I had originally intended to devote this post to discussing some of the minutiae in Massimo Pigliucci’s essay. In light of some of the comments on the previous post, however, I’ve decided it would be more useful to speak generally about why I get so annoyed when charges of scientism are casually thrown around.
I actually agree with some of Pigliucci’s specific criticism’s of Krauss. For example, in his exchange with Julian Baggini, Krauss said this:
Ultimately, I think our understanding of neurobiology and evolutionary biology and psychology will reduce our understanding of morality to some well-defined biological constructs.
Yep, that’s pretty bad. I’m not sure why the notion that morality must be entirely a scientific question has become a thing among people like Krauss and Sam Harris. Surely it’s just obvious that you need something more than scientific facts alone to resolve moral questions. If you think of any moral question that actually causes controversy, it is clear that the debate is never primarily about facts. It’s about the different weights to assign to competing values, and no amount of data can tell you how to assign those weights. Science obviously informs moral reasoning, and the distance between is and ought is often very small, but they are separate nonetheless.
But here’s the thing. Usually when someone makes a statement you think is mistaken, the proper response is, “He’s wrong! Here’s why…” You don’t normally accuse him of being in thrall to an ism. That’s a totally different level of criticism. That’s saying the person is not just wrong, but he is in some way deluded. He has sacrificed his good judgment in the service of a blinkered ideology. It’s a criticism of his character as much as it is of his opinions.
Also, invariably in this context, it seems out of all proportion to the provocation. Politely suggesting that Krauss be a bit more nuanced in his discussions of morality seems sufficient here. Pointing a finger and shrieking “Scientism!” seems excessive. If E. O. Wilson or Alexander Rosenberg get a little too enthusiastic about reductionism (and I’m not saying they do), then just point out the error and move on. Charging them with promoting a blinkered, anti-humanistic, ideology just seems uncalled for, and frankly kind of dickish.

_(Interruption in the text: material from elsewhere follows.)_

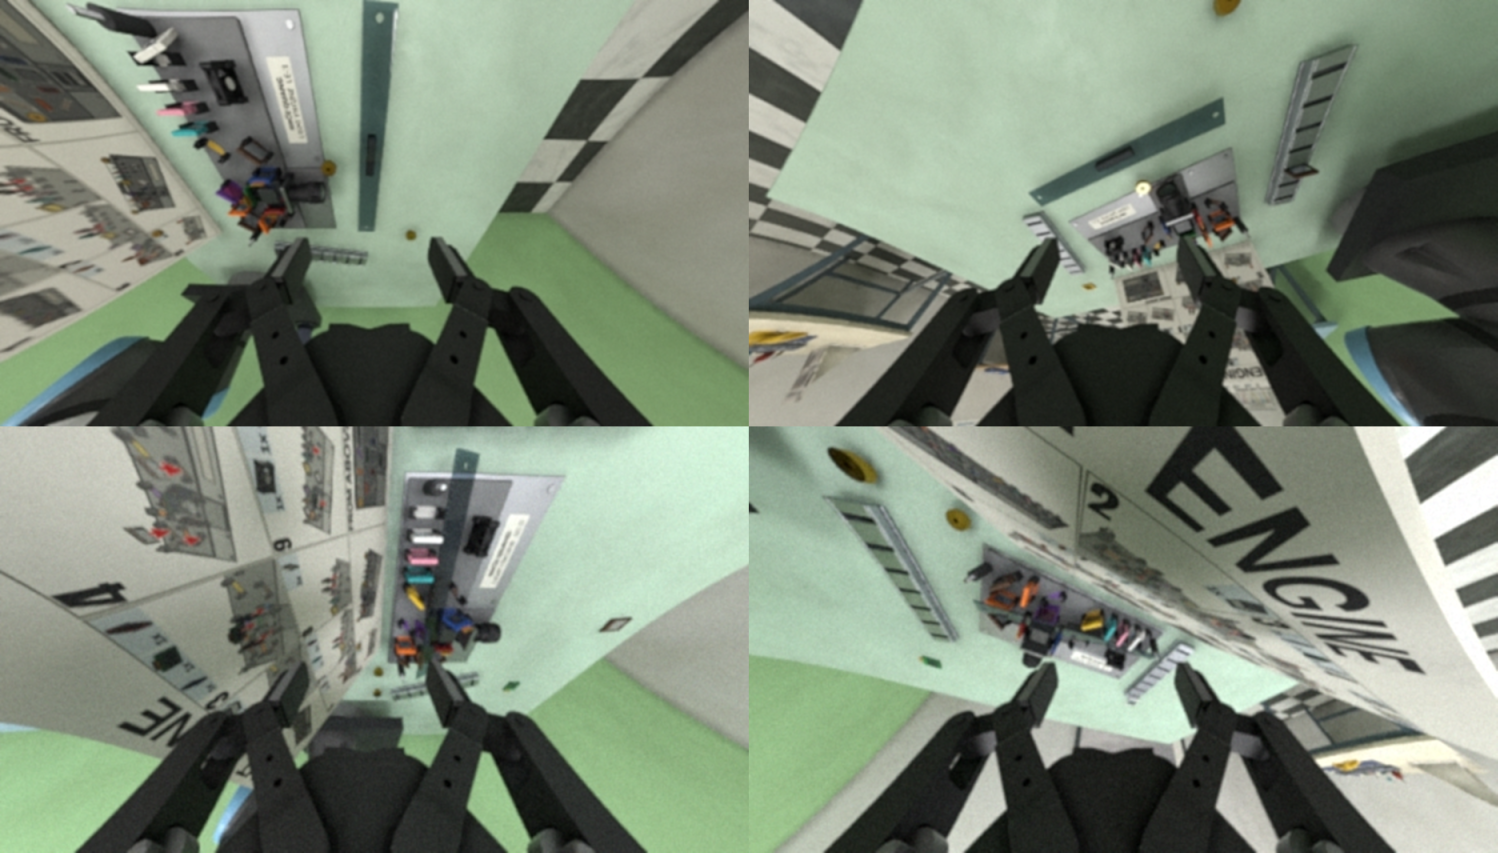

If that were the only problem, though, I wouldn’t really care. It’s just that sometimes I take a break from doing this blog to look around, and what I see is a country devouring itself in irrationality. When I think about annoying things that debase the level of moral discourse in our society, people being overenthusiastic about science is not what comes to mind. Instead I think of people being ignorant of relevant scientific facts, or people relying on religious approaches to morality. Those are the real threats. Nobody is making bad decisions because they think moral reasoning will eventually be done by examining brain scans. But lots of people are making bad decisions based on scientific ignorance, or because they are applying nonscientific ways of thinking.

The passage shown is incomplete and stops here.